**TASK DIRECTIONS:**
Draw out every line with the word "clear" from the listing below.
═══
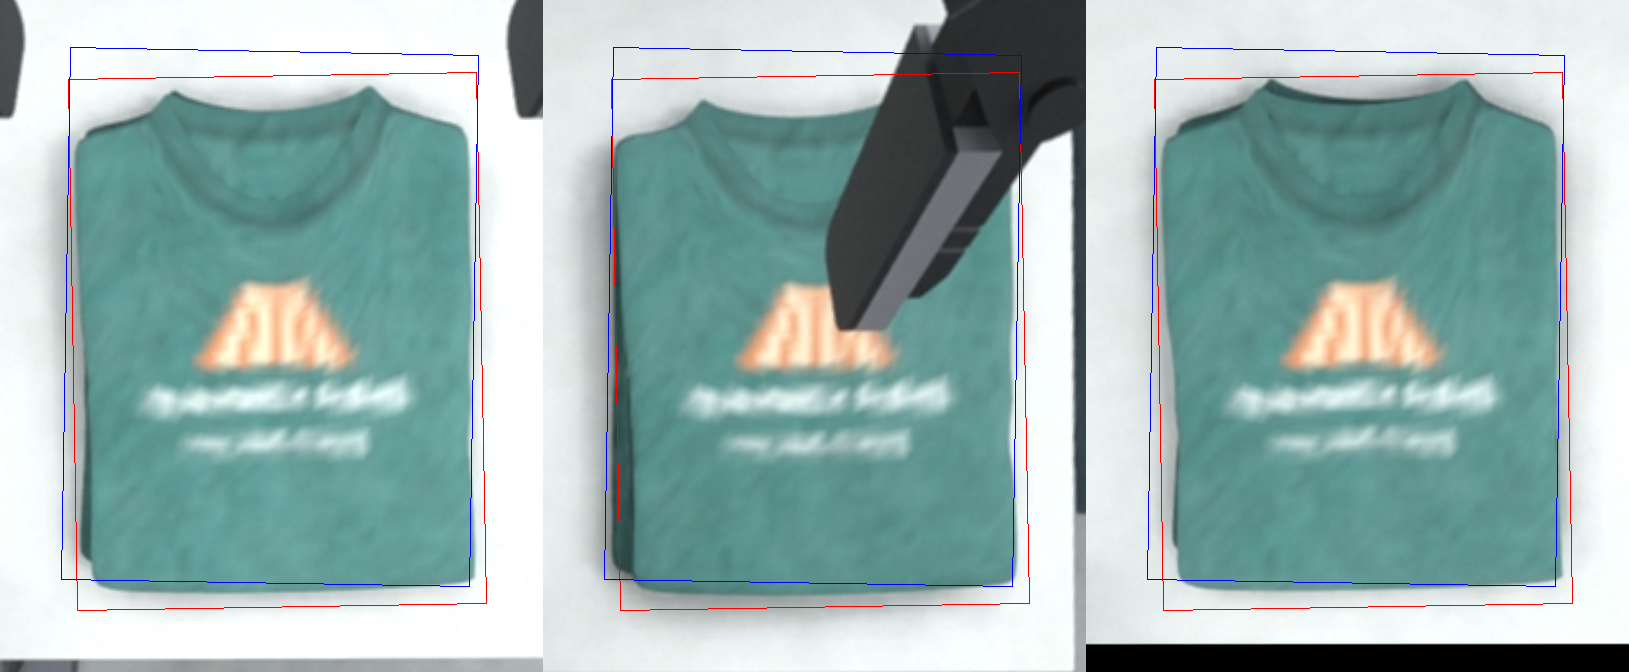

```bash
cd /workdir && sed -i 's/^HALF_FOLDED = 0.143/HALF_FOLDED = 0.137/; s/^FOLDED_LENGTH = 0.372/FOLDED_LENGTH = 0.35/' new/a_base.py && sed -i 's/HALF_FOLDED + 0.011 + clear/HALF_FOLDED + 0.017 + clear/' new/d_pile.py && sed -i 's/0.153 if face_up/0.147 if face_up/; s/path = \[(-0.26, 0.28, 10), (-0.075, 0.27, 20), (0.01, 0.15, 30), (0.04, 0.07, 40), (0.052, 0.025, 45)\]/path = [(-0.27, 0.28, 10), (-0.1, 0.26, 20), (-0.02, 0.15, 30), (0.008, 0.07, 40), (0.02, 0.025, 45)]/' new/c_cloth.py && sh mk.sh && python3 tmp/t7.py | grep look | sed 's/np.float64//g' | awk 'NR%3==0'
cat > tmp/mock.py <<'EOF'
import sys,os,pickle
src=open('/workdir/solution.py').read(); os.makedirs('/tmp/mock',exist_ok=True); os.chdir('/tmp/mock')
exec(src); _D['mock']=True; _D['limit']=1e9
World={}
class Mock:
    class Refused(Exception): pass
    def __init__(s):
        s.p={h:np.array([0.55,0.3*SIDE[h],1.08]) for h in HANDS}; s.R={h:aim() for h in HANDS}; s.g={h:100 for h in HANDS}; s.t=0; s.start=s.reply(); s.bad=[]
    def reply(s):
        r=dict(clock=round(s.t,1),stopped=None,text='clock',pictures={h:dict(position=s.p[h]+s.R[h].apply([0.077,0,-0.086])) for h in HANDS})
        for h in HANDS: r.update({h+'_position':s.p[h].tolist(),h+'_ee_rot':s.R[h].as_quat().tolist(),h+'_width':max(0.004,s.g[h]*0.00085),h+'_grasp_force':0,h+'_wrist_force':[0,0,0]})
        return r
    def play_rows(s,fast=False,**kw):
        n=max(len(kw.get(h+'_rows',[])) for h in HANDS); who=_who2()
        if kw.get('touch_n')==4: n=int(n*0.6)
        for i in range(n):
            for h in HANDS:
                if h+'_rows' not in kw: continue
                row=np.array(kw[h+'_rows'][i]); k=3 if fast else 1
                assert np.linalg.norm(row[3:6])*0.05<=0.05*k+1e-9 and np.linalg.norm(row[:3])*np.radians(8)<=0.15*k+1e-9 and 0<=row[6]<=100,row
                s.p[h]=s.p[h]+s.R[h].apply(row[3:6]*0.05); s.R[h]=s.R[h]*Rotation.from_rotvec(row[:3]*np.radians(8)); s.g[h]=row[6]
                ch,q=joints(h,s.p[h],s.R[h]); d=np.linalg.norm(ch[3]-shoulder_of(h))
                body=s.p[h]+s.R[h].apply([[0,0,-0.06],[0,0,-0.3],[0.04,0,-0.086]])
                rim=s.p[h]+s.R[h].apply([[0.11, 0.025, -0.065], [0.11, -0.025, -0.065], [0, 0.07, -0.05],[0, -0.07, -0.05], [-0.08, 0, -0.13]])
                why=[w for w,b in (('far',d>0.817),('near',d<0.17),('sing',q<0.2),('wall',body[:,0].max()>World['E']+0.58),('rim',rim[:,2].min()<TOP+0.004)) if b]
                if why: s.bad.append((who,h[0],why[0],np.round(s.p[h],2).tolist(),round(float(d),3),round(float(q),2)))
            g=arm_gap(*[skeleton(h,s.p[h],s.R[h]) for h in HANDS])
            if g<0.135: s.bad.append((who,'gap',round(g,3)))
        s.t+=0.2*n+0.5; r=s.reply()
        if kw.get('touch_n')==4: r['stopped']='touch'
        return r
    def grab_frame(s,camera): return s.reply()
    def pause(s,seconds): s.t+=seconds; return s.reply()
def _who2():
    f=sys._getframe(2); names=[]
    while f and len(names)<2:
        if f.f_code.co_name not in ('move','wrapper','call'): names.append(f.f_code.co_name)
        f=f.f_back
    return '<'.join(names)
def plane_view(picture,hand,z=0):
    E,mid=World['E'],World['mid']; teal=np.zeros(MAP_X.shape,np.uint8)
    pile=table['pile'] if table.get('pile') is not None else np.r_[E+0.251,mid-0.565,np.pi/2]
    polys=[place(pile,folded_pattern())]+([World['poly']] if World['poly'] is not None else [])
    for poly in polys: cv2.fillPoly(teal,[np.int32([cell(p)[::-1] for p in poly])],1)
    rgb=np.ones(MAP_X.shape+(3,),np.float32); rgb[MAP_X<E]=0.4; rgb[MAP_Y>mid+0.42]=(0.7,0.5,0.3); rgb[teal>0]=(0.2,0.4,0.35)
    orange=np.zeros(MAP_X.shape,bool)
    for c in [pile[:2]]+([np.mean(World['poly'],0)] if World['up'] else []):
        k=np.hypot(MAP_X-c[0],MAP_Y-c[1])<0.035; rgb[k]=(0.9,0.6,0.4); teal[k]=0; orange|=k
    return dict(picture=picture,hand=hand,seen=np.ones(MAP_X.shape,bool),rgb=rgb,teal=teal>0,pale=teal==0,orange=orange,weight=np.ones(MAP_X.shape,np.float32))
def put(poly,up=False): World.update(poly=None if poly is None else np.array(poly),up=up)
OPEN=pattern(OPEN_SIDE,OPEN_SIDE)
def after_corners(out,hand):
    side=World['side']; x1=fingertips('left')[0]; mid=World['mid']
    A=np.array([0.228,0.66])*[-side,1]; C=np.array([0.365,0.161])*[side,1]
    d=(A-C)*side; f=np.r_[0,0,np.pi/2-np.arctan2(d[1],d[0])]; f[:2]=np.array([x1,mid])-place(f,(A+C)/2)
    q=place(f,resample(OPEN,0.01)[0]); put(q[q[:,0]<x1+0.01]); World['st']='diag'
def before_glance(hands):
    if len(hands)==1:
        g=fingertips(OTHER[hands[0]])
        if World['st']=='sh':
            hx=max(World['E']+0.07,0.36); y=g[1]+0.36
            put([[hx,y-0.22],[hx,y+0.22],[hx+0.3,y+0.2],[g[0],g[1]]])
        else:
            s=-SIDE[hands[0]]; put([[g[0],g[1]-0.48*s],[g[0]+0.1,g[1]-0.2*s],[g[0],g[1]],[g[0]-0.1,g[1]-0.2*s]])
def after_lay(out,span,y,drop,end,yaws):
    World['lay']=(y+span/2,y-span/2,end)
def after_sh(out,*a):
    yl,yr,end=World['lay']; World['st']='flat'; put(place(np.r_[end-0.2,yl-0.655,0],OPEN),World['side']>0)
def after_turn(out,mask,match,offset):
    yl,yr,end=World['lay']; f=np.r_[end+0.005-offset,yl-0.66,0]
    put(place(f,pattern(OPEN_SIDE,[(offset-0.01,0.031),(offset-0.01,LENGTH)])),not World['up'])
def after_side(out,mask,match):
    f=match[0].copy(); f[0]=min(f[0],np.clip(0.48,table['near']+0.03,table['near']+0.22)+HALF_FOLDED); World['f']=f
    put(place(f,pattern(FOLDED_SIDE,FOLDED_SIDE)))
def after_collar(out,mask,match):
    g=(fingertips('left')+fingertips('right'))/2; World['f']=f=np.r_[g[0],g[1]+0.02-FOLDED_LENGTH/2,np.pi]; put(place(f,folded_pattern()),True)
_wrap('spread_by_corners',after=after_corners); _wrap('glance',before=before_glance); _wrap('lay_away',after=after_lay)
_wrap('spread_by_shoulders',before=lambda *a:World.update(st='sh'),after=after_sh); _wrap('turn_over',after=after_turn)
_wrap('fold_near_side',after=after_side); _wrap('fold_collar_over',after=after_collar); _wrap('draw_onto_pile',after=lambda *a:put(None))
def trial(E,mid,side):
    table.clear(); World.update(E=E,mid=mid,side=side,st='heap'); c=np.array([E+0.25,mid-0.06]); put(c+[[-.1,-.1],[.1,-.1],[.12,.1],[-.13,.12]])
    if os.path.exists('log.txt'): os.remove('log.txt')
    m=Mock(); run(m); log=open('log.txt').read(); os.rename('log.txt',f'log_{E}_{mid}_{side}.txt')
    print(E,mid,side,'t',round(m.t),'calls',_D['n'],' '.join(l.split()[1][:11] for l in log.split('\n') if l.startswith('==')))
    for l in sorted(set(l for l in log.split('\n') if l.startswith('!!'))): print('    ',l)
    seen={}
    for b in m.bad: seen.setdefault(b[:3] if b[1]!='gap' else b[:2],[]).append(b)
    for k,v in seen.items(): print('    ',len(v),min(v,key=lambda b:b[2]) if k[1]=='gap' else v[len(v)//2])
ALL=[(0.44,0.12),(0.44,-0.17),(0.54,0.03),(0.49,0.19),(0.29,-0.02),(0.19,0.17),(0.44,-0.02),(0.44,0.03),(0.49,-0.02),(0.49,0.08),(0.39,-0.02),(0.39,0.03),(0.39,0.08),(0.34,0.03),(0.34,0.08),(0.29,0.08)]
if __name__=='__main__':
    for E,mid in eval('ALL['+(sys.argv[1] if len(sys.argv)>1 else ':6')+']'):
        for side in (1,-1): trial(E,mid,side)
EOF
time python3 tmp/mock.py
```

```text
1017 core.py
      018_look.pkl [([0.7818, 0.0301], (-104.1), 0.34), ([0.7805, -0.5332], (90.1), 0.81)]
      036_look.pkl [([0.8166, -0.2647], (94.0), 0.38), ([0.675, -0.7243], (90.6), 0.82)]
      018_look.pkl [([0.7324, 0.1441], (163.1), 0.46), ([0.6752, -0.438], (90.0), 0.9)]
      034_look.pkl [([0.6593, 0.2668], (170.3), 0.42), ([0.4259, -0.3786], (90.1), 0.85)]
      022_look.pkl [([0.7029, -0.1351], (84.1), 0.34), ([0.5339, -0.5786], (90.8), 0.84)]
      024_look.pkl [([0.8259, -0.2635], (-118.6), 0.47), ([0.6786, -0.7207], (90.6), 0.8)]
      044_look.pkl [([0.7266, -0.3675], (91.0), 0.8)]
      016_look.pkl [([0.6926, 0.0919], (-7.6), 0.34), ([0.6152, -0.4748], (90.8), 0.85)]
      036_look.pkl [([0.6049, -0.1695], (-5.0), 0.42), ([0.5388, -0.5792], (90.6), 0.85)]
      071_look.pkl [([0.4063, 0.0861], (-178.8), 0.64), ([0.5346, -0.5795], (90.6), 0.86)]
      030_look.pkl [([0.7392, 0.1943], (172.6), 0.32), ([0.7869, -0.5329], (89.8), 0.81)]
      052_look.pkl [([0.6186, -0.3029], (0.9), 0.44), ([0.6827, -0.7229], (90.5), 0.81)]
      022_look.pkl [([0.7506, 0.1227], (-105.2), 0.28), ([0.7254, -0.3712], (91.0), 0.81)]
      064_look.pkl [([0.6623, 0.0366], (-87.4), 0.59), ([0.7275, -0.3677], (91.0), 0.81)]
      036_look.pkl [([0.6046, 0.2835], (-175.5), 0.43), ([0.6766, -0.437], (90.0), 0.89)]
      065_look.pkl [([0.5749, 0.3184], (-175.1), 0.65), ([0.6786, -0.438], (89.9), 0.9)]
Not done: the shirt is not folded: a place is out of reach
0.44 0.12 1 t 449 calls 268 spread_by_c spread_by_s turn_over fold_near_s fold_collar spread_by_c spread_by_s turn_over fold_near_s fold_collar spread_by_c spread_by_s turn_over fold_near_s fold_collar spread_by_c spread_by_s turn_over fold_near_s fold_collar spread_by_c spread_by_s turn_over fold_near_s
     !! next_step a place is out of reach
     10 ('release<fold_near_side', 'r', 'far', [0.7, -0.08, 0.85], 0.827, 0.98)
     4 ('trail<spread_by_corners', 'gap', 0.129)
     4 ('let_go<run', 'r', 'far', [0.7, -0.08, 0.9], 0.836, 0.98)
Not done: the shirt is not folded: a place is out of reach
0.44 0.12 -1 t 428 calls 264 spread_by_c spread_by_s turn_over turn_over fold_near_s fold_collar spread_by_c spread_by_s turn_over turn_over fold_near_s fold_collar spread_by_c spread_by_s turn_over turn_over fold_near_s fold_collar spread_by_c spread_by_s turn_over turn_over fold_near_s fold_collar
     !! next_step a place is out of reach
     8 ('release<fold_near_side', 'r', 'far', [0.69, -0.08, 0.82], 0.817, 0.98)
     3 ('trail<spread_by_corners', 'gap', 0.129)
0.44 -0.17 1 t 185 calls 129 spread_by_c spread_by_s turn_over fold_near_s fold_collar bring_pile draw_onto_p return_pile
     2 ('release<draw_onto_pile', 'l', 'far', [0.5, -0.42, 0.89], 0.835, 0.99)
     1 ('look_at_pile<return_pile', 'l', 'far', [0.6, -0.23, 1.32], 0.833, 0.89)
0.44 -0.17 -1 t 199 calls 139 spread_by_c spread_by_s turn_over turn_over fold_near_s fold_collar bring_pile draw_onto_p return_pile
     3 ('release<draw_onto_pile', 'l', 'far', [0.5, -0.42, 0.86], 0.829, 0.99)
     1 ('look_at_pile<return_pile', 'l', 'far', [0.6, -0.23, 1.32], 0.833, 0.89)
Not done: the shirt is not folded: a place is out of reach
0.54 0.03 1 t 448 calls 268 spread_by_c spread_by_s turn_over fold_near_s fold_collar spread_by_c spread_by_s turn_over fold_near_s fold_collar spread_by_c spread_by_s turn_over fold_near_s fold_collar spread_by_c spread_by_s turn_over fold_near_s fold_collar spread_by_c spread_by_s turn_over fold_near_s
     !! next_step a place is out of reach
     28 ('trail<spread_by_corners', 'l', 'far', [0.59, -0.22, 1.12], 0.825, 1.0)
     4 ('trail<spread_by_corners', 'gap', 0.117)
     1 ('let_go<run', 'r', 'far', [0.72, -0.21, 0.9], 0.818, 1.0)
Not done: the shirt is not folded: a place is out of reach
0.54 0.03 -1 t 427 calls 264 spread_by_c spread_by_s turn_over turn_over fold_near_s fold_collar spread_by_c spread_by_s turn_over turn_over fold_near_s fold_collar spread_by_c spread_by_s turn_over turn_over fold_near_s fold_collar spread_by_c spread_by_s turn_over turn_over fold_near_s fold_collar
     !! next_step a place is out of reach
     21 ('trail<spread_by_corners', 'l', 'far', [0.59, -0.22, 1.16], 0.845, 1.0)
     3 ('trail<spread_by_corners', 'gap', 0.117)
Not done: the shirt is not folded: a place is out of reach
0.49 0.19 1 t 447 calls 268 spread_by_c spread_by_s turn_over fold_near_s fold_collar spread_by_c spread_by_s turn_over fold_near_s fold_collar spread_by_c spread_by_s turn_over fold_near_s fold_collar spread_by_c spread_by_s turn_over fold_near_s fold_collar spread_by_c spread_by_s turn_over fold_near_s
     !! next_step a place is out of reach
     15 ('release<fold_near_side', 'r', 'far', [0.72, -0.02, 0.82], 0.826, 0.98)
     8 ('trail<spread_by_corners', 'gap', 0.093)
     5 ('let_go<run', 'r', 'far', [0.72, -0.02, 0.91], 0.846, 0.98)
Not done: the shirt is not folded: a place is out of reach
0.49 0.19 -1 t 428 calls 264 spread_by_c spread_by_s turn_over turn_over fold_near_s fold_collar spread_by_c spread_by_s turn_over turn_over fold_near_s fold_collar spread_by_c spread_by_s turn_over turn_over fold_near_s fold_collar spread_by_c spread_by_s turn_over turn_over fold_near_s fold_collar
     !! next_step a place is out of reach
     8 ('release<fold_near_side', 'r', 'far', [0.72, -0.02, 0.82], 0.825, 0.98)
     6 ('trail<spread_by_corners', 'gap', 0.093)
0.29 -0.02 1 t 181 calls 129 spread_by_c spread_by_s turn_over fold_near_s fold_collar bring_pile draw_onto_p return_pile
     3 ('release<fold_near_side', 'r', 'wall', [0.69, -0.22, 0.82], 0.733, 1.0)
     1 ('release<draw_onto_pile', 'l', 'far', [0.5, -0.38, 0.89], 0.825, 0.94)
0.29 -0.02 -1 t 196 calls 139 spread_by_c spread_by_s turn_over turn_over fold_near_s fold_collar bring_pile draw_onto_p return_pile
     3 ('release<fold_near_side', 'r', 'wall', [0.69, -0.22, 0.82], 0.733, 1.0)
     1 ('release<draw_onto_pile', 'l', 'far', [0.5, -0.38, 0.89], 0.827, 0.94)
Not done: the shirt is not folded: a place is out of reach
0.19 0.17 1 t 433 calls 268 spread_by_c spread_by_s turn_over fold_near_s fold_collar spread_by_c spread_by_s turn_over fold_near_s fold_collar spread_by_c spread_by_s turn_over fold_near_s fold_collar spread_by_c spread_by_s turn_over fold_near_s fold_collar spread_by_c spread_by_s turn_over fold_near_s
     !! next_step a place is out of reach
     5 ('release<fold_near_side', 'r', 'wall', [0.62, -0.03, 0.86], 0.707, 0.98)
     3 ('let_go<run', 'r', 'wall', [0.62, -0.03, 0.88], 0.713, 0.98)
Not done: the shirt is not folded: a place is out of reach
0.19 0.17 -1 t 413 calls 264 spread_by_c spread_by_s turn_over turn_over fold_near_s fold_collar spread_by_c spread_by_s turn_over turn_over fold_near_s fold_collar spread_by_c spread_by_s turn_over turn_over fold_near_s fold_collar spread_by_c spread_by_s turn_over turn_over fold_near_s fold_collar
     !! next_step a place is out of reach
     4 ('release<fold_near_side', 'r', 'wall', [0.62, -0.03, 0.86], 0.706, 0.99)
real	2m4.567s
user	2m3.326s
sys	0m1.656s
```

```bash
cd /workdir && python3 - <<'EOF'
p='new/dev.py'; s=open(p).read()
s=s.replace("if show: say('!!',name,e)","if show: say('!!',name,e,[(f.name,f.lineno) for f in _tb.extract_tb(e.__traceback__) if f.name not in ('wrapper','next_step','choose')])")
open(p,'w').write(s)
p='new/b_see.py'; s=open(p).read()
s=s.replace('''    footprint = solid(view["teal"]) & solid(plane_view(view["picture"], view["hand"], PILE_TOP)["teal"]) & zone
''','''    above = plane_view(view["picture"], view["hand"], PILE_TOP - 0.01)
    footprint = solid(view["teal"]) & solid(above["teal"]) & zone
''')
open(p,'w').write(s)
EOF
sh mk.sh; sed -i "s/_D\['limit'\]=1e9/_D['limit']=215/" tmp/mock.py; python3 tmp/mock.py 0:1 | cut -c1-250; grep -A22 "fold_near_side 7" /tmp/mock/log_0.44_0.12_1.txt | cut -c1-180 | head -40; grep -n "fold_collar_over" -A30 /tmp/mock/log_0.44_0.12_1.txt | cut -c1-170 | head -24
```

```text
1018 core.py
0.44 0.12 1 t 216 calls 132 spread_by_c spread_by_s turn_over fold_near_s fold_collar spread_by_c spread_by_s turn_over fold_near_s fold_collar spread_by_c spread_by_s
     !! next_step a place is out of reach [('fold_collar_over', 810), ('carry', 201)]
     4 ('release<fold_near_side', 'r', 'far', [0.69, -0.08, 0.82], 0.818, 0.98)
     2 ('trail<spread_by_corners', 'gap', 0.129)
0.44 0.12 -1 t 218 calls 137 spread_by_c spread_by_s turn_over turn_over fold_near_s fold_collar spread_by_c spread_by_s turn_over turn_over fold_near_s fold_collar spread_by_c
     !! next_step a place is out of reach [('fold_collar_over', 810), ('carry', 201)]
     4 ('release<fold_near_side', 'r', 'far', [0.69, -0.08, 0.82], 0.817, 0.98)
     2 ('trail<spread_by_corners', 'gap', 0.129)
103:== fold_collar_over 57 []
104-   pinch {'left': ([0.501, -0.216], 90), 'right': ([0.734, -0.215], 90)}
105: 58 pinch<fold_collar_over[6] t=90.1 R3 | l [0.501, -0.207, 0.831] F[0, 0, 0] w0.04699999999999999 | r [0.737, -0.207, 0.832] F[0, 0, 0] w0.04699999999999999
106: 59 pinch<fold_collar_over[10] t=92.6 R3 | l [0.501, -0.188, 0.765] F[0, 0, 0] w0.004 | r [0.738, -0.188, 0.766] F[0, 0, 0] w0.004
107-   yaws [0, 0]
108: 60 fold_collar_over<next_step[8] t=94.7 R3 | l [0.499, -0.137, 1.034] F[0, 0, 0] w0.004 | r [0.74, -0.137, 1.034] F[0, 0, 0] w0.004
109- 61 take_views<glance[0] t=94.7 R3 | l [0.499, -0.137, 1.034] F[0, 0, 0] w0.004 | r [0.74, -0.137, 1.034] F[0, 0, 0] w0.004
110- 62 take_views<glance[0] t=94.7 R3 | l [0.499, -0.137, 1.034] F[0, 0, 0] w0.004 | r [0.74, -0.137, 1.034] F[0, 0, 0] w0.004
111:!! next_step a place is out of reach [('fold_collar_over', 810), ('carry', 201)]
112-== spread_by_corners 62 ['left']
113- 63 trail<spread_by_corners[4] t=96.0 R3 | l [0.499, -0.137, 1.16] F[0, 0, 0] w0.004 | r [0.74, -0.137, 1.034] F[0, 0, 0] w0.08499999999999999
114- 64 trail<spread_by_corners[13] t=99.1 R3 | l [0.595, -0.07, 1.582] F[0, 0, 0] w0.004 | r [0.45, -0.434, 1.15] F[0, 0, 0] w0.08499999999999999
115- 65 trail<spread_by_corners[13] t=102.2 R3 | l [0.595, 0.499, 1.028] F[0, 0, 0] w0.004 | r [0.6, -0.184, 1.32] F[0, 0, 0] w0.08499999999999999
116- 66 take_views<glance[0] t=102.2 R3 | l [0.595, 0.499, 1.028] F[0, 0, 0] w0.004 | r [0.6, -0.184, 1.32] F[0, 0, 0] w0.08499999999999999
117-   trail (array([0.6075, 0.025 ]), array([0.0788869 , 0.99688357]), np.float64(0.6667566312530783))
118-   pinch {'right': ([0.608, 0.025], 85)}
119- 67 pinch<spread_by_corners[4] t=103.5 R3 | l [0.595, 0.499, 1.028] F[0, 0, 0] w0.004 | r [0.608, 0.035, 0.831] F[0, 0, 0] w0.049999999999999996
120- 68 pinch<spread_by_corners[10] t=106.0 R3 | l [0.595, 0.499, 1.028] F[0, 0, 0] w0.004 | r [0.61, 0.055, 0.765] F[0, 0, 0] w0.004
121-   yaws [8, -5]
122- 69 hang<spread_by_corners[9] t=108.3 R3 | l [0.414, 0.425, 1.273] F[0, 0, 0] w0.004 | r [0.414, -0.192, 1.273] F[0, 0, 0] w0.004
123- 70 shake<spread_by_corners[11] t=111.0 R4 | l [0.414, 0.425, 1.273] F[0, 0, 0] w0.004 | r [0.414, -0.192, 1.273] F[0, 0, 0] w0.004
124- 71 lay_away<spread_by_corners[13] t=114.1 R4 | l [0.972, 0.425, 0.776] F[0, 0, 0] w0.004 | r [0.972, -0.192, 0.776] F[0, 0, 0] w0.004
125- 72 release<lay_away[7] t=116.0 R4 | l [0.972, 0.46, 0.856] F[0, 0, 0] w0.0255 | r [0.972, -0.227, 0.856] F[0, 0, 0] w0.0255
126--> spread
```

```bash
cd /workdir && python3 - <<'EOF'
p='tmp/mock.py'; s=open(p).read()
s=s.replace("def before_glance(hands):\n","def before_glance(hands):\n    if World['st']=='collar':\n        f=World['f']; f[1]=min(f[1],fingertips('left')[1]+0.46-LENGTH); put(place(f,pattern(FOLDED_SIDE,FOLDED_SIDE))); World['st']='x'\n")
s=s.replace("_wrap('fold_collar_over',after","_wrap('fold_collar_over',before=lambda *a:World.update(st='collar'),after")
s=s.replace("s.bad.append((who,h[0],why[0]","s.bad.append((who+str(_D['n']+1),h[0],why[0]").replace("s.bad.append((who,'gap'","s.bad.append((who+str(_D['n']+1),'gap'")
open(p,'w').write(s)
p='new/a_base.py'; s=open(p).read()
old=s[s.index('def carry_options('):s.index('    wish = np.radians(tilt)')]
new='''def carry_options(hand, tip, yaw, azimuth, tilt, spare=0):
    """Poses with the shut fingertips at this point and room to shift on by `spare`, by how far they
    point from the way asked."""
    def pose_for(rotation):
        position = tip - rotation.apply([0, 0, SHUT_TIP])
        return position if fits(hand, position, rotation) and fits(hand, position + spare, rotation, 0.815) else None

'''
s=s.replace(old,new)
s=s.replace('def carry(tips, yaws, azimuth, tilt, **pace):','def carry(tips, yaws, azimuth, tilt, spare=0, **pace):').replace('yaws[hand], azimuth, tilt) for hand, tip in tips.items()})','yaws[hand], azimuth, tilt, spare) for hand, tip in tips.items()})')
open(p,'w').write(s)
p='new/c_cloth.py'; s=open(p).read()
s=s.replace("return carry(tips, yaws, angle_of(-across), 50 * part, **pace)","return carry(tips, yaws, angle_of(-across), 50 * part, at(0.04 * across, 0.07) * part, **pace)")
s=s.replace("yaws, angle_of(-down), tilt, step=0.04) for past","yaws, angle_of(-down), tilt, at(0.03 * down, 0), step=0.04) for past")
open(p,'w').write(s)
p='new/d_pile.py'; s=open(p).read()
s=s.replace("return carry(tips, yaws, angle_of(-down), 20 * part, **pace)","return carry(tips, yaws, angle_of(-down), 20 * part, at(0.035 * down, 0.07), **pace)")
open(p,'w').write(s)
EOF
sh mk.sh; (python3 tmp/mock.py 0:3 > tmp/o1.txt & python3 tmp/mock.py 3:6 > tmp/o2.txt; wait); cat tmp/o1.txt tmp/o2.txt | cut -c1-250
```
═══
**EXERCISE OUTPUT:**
cd /workdir && sed -i 's/^HALF_FOLDED = 0.143/HALF_FOLDED = 0.137/; s/^FOLDED_LENGTH = 0.372/FOLDED_LENGTH = 0.35/' new/a_base.py && sed -i 's/HALF_FOLDED + 0.011 + clear/HALF_FOLDED + 0.017 + clear/' new/d_pile.py && sed -i 's/0.153 if face_up/0.147 if face_up/; s/path = \[(-0.26, 0.28, 10), (-0.075, 0.27, 20), (0.01, 0.15, 30), (0.04, 0.07, 40), (0.052, 0.025, 45)\]/path = [(-0.27, 0.28, 10), (-0.1, 0.26, 20), (-0.02, 0.15, 30), (0.008, 0.07, 40), (0.02, 0.025, 45)]/' new/c_cloth.py && sh mk.sh && python3 tmp/t7.py | grep look | sed 's/np.float64//g' | awk 'NR%3==0'
    table.clear(); World.update(E=E,mid=mid,side=side,st='heap'); c=np.array([E+0.25,mid-0.06]); put(c+[[-.1,-.1],[.1,-.1],[.12,.1],[-.13,.12]])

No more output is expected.